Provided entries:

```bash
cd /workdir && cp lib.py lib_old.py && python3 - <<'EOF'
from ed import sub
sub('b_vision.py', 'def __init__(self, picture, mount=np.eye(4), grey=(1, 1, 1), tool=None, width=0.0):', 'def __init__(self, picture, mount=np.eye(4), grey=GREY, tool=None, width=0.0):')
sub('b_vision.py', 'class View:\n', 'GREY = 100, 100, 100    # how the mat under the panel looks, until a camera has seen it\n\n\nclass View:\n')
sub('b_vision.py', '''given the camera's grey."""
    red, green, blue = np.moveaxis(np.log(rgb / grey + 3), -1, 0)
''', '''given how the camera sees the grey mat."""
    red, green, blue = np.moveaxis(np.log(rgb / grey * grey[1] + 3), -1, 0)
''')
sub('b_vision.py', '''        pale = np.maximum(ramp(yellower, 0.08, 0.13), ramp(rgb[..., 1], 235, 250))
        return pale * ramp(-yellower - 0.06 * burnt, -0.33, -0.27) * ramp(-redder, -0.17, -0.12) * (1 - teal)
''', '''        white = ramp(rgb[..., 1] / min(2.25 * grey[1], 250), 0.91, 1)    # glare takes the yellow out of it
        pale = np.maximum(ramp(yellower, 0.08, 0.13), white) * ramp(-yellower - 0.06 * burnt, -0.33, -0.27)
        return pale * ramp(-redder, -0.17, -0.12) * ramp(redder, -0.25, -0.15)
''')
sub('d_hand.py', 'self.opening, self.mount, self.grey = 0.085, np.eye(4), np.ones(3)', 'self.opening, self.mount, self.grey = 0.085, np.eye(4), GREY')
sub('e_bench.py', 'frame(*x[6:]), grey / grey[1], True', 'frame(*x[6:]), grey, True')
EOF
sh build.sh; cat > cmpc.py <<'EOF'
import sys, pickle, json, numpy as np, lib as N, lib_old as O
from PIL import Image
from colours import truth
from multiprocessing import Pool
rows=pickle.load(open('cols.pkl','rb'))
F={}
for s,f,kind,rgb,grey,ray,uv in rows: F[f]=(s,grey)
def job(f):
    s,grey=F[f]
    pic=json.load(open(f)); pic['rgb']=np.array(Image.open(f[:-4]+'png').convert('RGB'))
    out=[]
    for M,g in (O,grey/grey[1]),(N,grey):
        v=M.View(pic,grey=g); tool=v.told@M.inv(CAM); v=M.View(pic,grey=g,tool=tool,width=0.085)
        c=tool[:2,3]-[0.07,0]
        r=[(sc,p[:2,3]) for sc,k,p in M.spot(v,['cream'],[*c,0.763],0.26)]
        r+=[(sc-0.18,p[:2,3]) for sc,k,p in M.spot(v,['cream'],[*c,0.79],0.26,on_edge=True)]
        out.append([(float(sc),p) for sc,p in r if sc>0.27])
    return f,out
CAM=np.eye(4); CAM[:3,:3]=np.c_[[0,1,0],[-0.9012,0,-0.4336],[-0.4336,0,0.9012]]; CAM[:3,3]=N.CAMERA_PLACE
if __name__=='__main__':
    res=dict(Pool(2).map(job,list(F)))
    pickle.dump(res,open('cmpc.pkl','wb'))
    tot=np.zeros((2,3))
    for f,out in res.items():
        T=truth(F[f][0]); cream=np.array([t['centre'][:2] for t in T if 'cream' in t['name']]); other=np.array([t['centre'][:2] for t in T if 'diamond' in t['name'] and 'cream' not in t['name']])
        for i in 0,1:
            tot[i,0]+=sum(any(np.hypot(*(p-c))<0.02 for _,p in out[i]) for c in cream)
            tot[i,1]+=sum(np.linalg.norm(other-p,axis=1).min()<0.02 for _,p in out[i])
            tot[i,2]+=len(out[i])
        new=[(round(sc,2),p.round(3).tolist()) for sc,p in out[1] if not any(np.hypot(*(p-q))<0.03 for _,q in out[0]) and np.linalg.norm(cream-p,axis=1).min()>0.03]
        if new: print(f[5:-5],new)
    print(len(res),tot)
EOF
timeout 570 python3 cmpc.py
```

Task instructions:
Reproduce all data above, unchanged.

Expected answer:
```bash
cd /workdir && cp lib.py lib_old.py && python3 - <<'EOF'
from ed import sub
sub('b_vision.py', 'def __init__(self, picture, mount=np.eye(4), grey=(1, 1, 1), tool=None, width=0.0):', 'def __init__(self, picture, mount=np.eye(4), grey=GREY, tool=None, width=0.0):')
sub('b_vision.py', 'class View:\n', 'GREY = 100, 100, 100    # how the mat under the panel looks, until a camera has seen it\n\n\nclass View:\n')
sub('b_vision.py', '''given the camera's grey."""
    red, green, blue = np.moveaxis(np.log(rgb / grey + 3), -1, 0)
''', '''given how the camera sees the grey mat."""
    red, green, blue = np.moveaxis(np.log(rgb / grey * grey[1] + 3), -1, 0)
''')
sub('b_vision.py', '''        pale = np.maximum(ramp(yellower, 0.08, 0.13), ramp(rgb[..., 1], 235, 250))
        return pale * ramp(-yellower - 0.06 * burnt, -0.33, -0.27) * ramp(-redder, -0.17, -0.12) * (1 - teal)
''', '''        white = ramp(rgb[..., 1] / min(2.25 * grey[1], 250), 0.91, 1)    # glare takes the yellow out of it
        pale = np.maximum(ramp(yellower, 0.08, 0.13), white) * ramp(-yellower - 0.06 * burnt, -0.33, -0.27)
        return pale * ramp(-redder, -0.17, -0.12) * ramp(redder, -0.25, -0.15)
''')
sub('d_hand.py', 'self.opening, self.mount, self.grey = 0.085, np.eye(4), np.ones(3)', 'self.opening, self.mount, self.grey = 0.085, np.eye(4), GREY')
sub('e_bench.py', 'frame(*x[6:]), grey / grey[1], True', 'frame(*x[6:]), grey, True')
EOF
sh build.sh; cat > cmpc.py <<'EOF'
import sys, pickle, json, numpy as np, lib as N, lib_old as O
from PIL import Image
from colours import truth
from multiprocessing import Pool
rows=pickle.load(open('cols.pkl','rb'))
F={}
for s,f,kind,rgb,grey,ray,uv in rows: F[f]=(s,grey)
def job(f):
    s,grey=F[f]
    pic=json.load(open(f)); pic['rgb']=np.array(Image.open(f[:-4]+'png').convert('RGB'))
    out=[]
    for M,g in (O,grey/grey[1]),(N,grey):
        v=M.View(pic,grey=g); tool=v.told@M.inv(CAM); v=M.View(pic,grey=g,tool=tool,width=0.085)
        c=tool[:2,3]-[0.07,0]
        r=[(sc,p[:2,3]) for sc,k,p in M.spot(v,['cream'],[*c,0.763],0.26)]
        r+=[(sc-0.18,p[:2,3]) for sc,k,p in M.spot(v,['cream'],[*c,0.79],0.26,on_edge=True)]
        out.append([(float(sc),p) for sc,p in r if sc>0.27])
    return f,out
CAM=np.eye(4); CAM[:3,:3]=np.c_[[0,1,0],[-0.9012,0,-0.4336],[-0.4336,0,0.9012]]; CAM[:3,3]=N.CAMERA_PLACE
if __name__=='__main__':
    res=dict(Pool(2).map(job,list(F)))
    pickle.dump(res,open('cmpc.pkl','wb'))
    tot=np.zeros((2,3))
    for f,out in res.items():
        T=truth(F[f][0]); cream=np.array([t['centre'][:2] for t in T if 'cream' in t['name']]); other=np.array([t['centre'][:2] for t in T if 'diamond' in t['name'] and 'cream' not in t['name']])
        for i in 0,1:
            tot[i,0]+=sum(any(np.hypot(*(p-c))<0.02 for _,p in out[i]) for c in cream)
            tot[i,1]+=sum(np.linalg.norm(other-p,axis=1).min()<0.02 for _,p in out[i])
            tot[i,2]+=len(out[i])
        new=[(round(sc,2),p.round(3).tolist()) for sc,p in out[1] if not any(np.hypot(*(p-q))<0.03 for _,q in out[0]) and np.linalg.norm(cream-p,axis=1).min()>0.03]
        if new: print(f[5:-5],new)
    print(len(res),tot)
EOF
timeout 570 python3 cmpc.py
```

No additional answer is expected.